Buku adalah satu dari sekian banyak jalan manusia hari ini. Perjalanan menapaki masa-masa dalam kehidupan, masa lalu ataupun masa depan sudah pasti akan di ritualkan oleh mahkluk bernama manusia. Peritualan kehidupan merupakan usaha mengkaitkan antar fase kehidupan agar tidak berkelindan dalam berjalan. Membuka buku berarti beritual, mengeja daftar prestasi dan kegagalan umat manusia dari hari ke hari, bulan ke bulan, tahun ke tahun, abad ke abad ataupun zaman ke zaman.

Islam dalam ruang peradabaan, berhasil menjalin sambungkan peradabaan dari saluran pengetahuan yang bersumber dari peradaban sebelumnya ataupun yang berada di sampingnya dengan semangat ketuhanan sebagai hasil dari permenungan panjang atas wahyu pertama, Bacalah. Peralihan peradaban berkait erat dengan pengetahuan, ilmu, ilmu pengetahuan dan mediumnya. Islam berhasil membawanya dulu, mencipta halaman-halaman baru disetiap pergantian hari bahkan jam. Lantas bagaimana sekarang?

Gambaran tersebut sebagaimana tersurat dan tersirat dalam buku berjudul Musyawarah Buku: Menyusuri Keindahan Islam dari kitab ke kitab karangan Khaled Abou El-Fadl. Buku Cetakan Pertama tahun 2002, PT Serambi Ilmu Semesta ini berhalaman 221 adalah kumpulan esai-esai dengan masa garapan selama lima tahun dimulai dari akhir tahun 1994 sampai 2000.

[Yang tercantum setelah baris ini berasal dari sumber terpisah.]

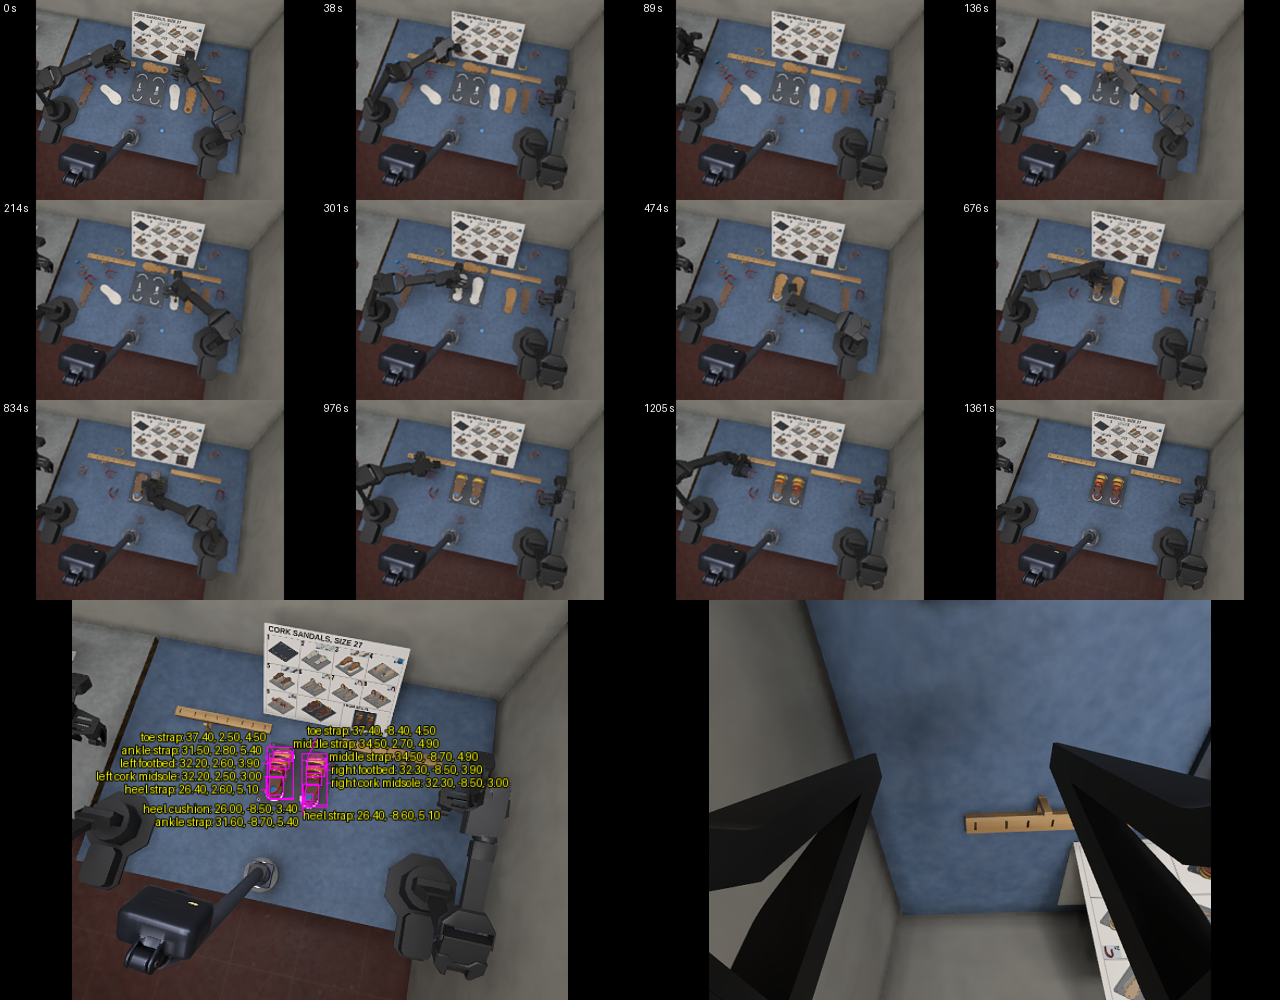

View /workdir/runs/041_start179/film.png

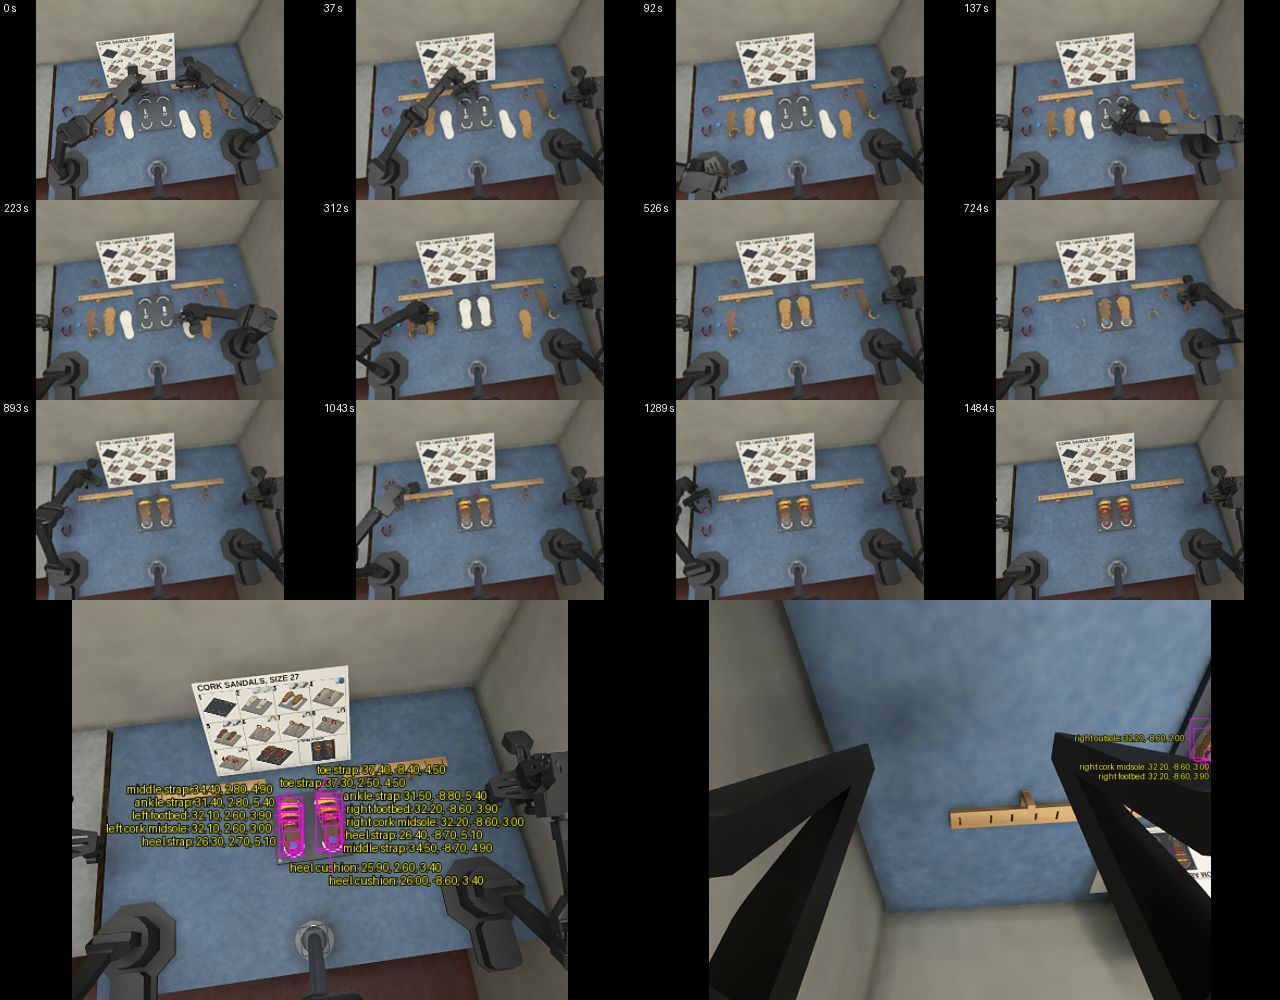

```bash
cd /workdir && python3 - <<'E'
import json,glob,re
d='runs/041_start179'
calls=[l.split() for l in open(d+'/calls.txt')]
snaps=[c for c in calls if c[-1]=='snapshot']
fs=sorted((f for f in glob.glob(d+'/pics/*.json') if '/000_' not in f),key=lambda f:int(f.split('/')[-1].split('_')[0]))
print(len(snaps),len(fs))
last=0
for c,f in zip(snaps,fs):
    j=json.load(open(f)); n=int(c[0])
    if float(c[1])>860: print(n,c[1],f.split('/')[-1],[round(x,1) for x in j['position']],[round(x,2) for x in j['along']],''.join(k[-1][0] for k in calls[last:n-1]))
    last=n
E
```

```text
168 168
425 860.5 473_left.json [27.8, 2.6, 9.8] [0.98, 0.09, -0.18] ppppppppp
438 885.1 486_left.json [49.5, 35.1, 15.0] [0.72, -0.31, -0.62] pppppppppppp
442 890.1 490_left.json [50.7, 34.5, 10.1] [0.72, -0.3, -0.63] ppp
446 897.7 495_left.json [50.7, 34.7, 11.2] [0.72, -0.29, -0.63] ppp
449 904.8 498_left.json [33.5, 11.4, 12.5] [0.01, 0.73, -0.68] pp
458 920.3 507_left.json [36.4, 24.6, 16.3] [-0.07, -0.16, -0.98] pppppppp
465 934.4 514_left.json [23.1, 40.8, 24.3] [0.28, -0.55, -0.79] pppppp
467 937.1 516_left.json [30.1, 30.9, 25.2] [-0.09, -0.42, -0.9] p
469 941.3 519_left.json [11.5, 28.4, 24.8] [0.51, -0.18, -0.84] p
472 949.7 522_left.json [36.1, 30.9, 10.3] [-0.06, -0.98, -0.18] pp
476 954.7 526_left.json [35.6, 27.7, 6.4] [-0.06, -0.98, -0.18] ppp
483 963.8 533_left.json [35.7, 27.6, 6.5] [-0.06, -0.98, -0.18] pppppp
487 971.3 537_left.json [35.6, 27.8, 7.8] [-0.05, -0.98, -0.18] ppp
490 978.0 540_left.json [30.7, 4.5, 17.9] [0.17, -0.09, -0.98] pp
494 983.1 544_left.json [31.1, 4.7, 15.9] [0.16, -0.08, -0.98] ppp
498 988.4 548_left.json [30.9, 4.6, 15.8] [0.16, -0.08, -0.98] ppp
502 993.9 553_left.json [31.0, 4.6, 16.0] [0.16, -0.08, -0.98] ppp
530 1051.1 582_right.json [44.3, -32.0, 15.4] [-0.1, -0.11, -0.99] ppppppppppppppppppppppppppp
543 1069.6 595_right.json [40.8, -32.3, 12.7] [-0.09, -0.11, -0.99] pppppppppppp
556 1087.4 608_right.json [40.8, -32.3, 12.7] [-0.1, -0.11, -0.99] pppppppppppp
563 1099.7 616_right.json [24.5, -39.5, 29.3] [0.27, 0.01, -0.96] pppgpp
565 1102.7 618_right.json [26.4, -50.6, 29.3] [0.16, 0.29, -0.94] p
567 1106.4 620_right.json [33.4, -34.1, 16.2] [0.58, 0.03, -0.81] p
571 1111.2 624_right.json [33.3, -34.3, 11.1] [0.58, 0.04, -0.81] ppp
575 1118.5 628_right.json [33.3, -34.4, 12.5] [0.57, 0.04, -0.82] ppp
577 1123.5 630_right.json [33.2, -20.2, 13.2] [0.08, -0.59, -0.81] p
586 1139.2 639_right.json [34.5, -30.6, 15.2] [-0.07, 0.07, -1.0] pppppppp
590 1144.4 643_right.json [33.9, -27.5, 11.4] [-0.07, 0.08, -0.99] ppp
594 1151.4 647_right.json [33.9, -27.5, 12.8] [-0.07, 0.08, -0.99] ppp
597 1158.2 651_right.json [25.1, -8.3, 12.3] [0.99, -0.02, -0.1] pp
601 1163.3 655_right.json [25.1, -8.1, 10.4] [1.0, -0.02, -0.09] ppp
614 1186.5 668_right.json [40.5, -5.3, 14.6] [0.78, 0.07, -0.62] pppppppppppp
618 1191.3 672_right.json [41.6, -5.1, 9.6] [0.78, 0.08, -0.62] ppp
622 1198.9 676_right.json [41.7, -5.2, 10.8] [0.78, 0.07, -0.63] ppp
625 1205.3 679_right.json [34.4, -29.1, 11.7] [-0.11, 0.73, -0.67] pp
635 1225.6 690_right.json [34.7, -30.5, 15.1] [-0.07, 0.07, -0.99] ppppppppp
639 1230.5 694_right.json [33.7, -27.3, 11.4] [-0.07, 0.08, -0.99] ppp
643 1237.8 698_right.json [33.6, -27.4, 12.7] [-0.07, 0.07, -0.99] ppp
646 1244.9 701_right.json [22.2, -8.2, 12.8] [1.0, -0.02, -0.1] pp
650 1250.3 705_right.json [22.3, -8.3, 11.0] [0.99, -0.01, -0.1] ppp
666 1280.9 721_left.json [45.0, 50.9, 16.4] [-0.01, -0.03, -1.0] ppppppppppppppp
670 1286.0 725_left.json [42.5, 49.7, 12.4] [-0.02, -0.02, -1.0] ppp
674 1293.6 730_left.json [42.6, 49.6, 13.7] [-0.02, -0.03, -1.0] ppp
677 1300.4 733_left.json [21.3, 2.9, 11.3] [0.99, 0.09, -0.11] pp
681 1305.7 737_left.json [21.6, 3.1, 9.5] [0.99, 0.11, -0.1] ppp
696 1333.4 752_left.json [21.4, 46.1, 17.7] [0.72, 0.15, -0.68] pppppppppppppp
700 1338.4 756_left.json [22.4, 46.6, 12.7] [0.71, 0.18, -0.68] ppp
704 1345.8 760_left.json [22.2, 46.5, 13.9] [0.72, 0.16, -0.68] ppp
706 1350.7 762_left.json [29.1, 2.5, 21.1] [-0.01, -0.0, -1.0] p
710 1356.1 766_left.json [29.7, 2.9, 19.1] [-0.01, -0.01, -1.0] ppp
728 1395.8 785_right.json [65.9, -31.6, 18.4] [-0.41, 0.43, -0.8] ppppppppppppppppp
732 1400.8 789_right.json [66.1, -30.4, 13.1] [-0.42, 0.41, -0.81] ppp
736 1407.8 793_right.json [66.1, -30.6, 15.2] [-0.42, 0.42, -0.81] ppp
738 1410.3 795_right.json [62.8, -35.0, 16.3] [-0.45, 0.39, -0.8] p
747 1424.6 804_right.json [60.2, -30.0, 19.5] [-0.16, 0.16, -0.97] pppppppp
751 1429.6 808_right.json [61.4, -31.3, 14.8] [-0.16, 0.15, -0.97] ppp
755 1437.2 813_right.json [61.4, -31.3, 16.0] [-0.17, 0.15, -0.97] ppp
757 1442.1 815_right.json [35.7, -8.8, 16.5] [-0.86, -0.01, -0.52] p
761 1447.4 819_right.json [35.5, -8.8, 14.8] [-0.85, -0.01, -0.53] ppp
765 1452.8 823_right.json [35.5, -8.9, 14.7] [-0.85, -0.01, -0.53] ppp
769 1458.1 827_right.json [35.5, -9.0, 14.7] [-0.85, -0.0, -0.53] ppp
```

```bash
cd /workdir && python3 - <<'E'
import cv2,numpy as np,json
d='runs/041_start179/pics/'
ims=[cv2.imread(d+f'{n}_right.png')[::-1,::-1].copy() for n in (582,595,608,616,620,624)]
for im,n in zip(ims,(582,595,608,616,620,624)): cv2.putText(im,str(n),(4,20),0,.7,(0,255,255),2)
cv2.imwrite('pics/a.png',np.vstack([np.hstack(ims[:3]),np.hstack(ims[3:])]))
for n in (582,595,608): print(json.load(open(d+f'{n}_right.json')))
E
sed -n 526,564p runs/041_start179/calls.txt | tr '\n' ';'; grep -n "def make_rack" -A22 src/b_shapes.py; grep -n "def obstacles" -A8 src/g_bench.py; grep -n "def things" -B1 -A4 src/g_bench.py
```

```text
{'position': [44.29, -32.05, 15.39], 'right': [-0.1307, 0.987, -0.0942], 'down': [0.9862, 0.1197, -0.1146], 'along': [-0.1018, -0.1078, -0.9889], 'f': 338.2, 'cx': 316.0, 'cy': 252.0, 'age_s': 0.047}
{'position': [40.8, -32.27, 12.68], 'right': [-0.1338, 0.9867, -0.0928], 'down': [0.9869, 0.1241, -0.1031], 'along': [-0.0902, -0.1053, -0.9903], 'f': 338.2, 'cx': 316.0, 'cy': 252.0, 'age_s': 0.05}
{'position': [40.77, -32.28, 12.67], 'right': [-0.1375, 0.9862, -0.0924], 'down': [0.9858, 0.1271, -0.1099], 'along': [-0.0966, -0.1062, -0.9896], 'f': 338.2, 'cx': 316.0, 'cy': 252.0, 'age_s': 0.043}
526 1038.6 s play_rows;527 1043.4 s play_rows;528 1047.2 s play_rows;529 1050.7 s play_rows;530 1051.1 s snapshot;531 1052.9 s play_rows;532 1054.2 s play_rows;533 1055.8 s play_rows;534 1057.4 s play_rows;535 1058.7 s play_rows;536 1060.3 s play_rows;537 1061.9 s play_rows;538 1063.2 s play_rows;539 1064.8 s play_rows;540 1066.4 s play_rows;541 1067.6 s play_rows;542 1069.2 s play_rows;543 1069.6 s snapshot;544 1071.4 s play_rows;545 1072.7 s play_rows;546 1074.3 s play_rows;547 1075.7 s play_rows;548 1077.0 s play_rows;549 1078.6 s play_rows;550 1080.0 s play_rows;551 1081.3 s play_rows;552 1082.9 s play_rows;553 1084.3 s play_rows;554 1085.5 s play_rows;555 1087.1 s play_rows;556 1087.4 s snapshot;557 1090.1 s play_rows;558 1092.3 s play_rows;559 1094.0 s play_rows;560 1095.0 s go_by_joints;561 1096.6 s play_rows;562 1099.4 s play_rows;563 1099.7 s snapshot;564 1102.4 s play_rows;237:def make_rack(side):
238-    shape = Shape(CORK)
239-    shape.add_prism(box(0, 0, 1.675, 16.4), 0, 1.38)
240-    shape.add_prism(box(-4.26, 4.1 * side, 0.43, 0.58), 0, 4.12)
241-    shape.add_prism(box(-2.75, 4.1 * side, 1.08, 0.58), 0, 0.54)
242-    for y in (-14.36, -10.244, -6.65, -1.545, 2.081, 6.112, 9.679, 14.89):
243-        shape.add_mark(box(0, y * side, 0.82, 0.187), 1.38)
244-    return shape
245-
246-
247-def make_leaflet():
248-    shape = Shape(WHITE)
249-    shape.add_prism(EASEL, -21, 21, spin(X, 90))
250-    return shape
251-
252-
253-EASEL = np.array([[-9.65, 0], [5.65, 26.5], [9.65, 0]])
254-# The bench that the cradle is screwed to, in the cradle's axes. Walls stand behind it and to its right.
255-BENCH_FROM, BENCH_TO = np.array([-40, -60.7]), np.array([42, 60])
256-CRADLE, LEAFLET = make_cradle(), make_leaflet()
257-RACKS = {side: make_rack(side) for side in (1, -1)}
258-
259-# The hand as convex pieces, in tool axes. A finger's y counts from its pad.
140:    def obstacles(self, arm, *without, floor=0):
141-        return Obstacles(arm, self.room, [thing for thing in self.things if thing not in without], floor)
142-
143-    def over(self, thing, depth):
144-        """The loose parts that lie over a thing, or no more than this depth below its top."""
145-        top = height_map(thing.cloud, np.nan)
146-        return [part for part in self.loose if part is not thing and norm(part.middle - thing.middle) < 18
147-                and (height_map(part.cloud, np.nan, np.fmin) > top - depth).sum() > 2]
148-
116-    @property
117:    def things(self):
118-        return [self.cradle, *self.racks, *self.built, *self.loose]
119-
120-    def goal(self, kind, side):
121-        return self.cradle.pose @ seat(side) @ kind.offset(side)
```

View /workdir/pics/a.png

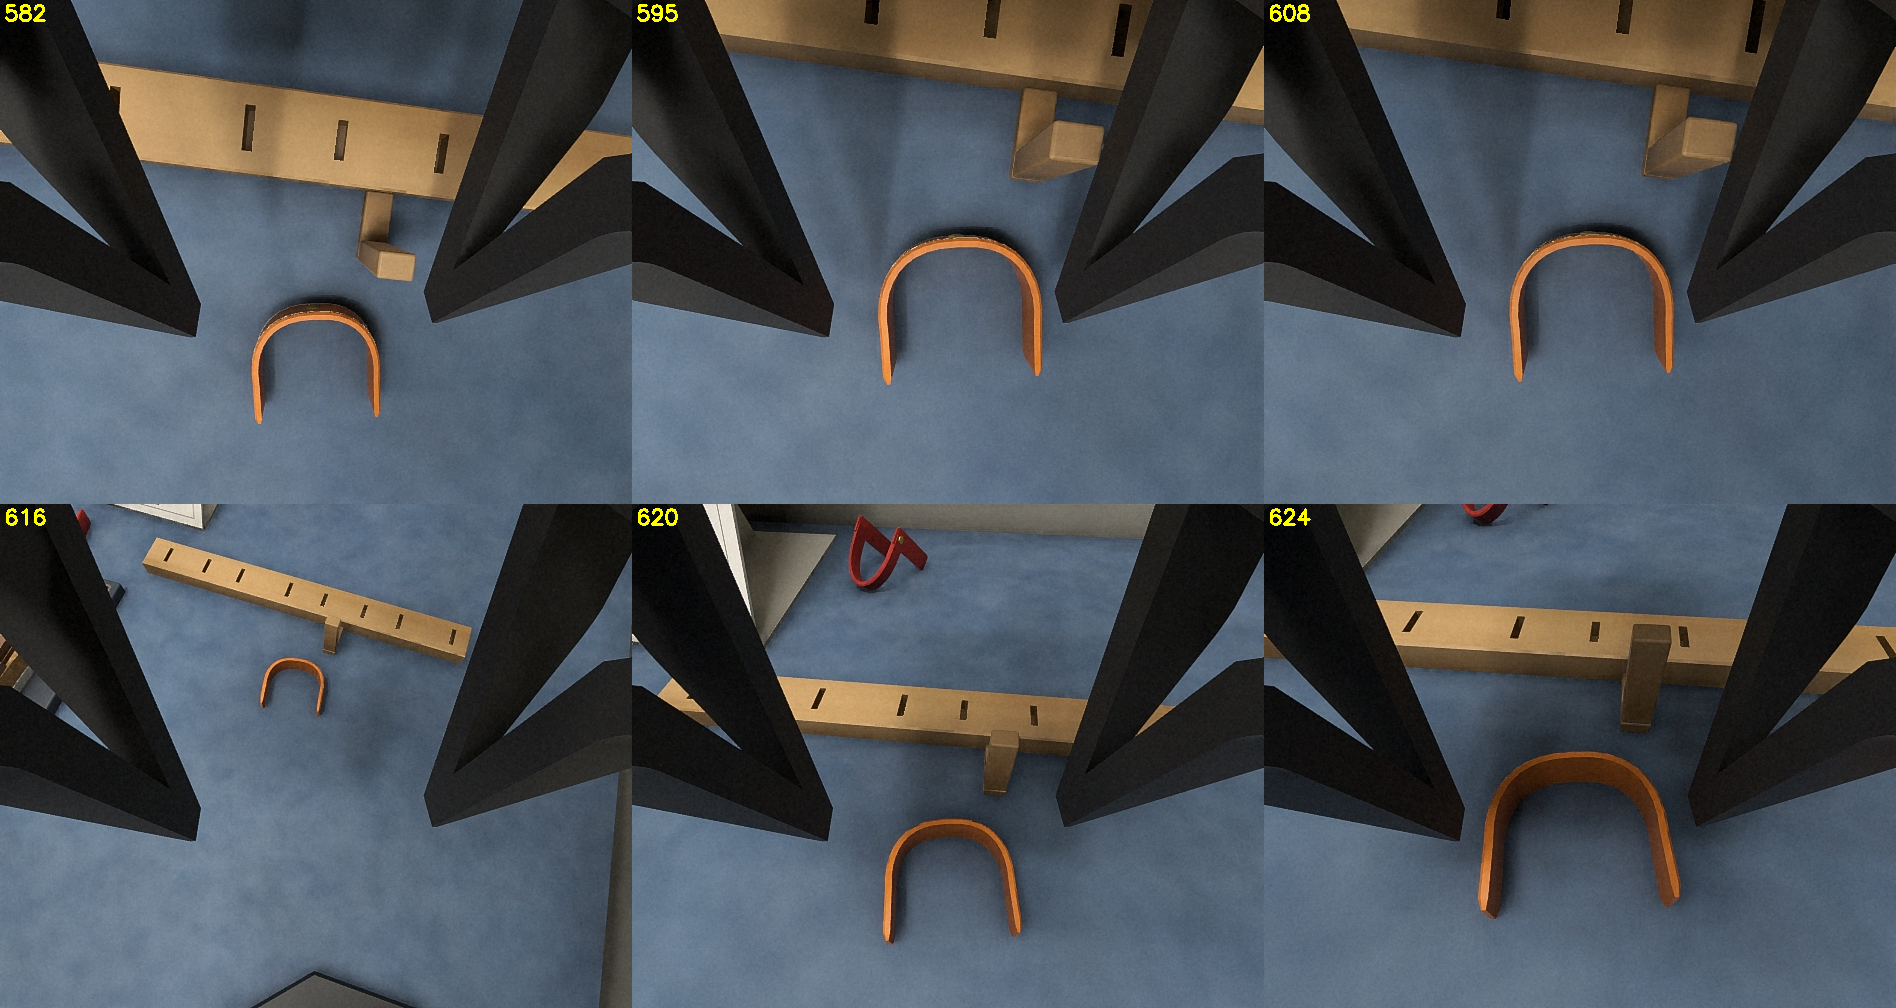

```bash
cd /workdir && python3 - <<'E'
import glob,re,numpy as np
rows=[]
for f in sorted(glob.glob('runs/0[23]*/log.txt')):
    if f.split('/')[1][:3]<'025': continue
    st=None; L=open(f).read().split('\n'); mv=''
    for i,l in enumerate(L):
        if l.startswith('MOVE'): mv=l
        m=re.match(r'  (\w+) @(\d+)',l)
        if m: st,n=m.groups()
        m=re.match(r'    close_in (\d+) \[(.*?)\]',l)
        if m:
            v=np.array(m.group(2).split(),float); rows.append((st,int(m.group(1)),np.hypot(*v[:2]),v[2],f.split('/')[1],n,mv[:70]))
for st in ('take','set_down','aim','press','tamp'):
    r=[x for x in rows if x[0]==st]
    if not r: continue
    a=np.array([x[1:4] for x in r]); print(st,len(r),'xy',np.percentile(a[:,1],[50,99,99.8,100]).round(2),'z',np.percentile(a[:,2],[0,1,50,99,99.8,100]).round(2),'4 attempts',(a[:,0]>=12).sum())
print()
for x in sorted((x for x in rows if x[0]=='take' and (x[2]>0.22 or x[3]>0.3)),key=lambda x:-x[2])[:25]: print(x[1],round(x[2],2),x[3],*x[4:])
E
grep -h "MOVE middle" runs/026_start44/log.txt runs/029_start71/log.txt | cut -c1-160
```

Khaled abou el-fadl mengawali pencariaannya melalui penyimakan. Bermodal kemampuan mendengar sepenuhnya, keterbukaan, dan waktu, berusaha untuk hadir dalam majlis. “ saya hanya dapat mendengarkan perbincangan-perbincangannya dan dengan rendah hati, saya menanti transformasi saya – transformasi saya menjadi sebuah buku. Kalian semua, yang hadir di musyawarah ini, adalah intelek-pada-suatu-masa meskipun tanpa bentuk.” Hal 24. Lewat percakapan imajinernya bersama tumpukan buku karangan ilmuwan-ilmuwan muslim yang telah lama membersamainya, ia mencoba menggali pesan dan keindahan lalu meramunya menjadi halaman baru, sebagaimana para pendahulu melakukan ibadah tersebut dan berhasil mewarnai masanya.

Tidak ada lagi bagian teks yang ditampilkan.